Iron ore hits six-year high on Brazil cuts
Fortescue shares jumped above $20 on Thursday as another downgrade from Vale put a rocket under the shares of Australian iron ore producers.
Fortescue Metals Group shares jumped above $20 on Thursday as another downgrade from Vale boosted the iron ore price and put a rocket under the share prices of Australian producers.
Fortescue’s 13.2 per cent jump, to a closing price of $20.65, added another $1.5bn to the net worth of founder Andrew Forrest, who now owns $23bn worth of Fortescue shares, with Vale’s downgrade offering the prospect of more eye-watering dividends for the iron ore magnate, as well as some budget relief for federal Treasurer Josh Frydenberg.
The value of Australian iron ore miners surged on Thursday after the commodity price hit a fresh six-year high, as Brazilian iron ore giant Vale cut annual output expectations again and flagged only a limited lift in production in 2021.
Overnight on Wednesday Vale cut 2020 production guidance to a range of 300 million to 305 million tonnes, down from previous expectations of between 310 million and 330 million tonnes.
Vale said it expected 2021 output to rise to between 315 million and 335 million tonnes.
The benchmark price for iron ore immediately surged on the news, topping $US136.75 a tonne and hitting fresh six-year highs on the expectation of supply shortages in the first quarter of next year as China’s steel industry powers ahead.
Vale’s ongoing woes are likely to further bolster the earnings of BHP, Rio Tinto and Fortescue, along with smaller Australian miners such as Mineral Resources and Mount Gibson Iron, which have already cashed in on high iron ore prices over the last two years.

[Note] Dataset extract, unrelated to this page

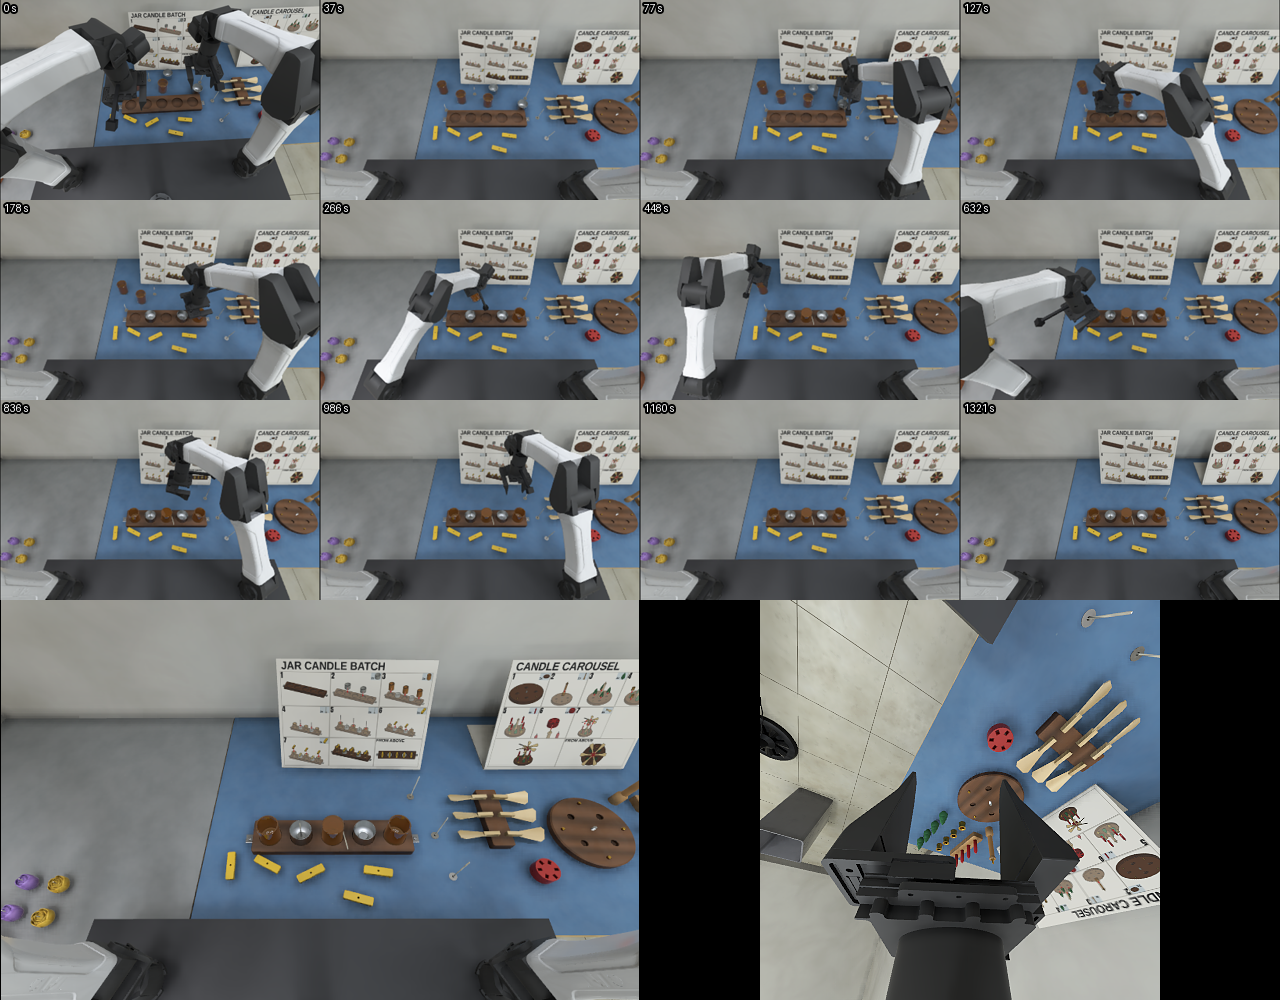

Fortescue closed up 13.2 per cent or $2.42 to $20.65, with Rio up 6.9 per cent or $7.21 to $112.20 and BHP up 4.9 per cent or $1.94 to $41.25.
Vale put in a strong third-quarter performance and analysts had tipped its annual output at about 310 million tonnes, with the expectation the company would return another 40 million tonnes to the seaborne market in 2021 as it ramped up production at Brazilian mines curtailed by the tailings dam disaster in 2019.
But Vale’s iron ore boss Marcello Spinelli told analysts heavy recent rains and delays in obtaining a regional licence at one of its mines had forced the company into its latest downgrade.
Mr Spinelli said Vale’s 2021 guidance was “conservative”, with the company saying it expected to reach annual production capacity of 350 million tonnes from its mines by the end of 2021, and 400 million tonnes by the end of the following year.
RBC Capital Markets resources analyst Broda Tyler said he expected a shortfall in iron ore supply in 2021, with markets to “stay in a very tight position” for at least another six months.
“In our view, this will likely serve to drive expectations of both consensus iron ore prices higher, but also the willingness for the market to price these cashflows into the equities,” he said.
“We currently model a 2 per cent deficit in iron ore markets for 2021. This follows 2 years of deficit and has the potential to unwind port inventories in China to levels last seen in 2015 (and that was with a China consuming circa 750 million tonnes of finished steel versus current 950 million tonnes). With October steel production growth rates in China running at an astonishing 15 per cent year-on-year our 2.3 per cent increase for China 2021 growth also implies a dramatically slowing consumption rate. And we are 23 per cent ahead of consensus iron ore price forecasts at $US122 a tonne.”
The strengthening iron ore price will also put a smile on the face of Mr Frydenberg as the rivers of cash rolling into iron ore miners flow through to Treasury coffers in the form of company taxes, offering to repair some of the budget damage inflicted by the coronavirus pandemic.
Treasury had tipped iron ore prices, before freight costs, to fall to $US55 a tonne by the end of June 2021, effectively building in an average price of about $US63 a tonne for the year.
With freight costs down at about $US7 a tonne, current prices are about $US65 above that level — with each $US10 a tonne above Treasury’s average worth about $300m in tax receipts this financial year. October trade data from the Australian Bureau of Statistics, released on Thursday, showed the value of Australian iron ore exports hit a record $11bn for the month, up by 4.1 per cent month-on-month and 43.9 per cent compared to a year ago.
Iron ore fever even took hold at the junior end of the market, with WA iron ore hopeful Fenix Resources shares shooting up more than 23 per cent to close at 21c on Thursday after the company executed a perfectly timed agreement with the Port of Geraldton to access up to 1.2 million tonnes of export capacity, putting it within reach of becoming an exporter.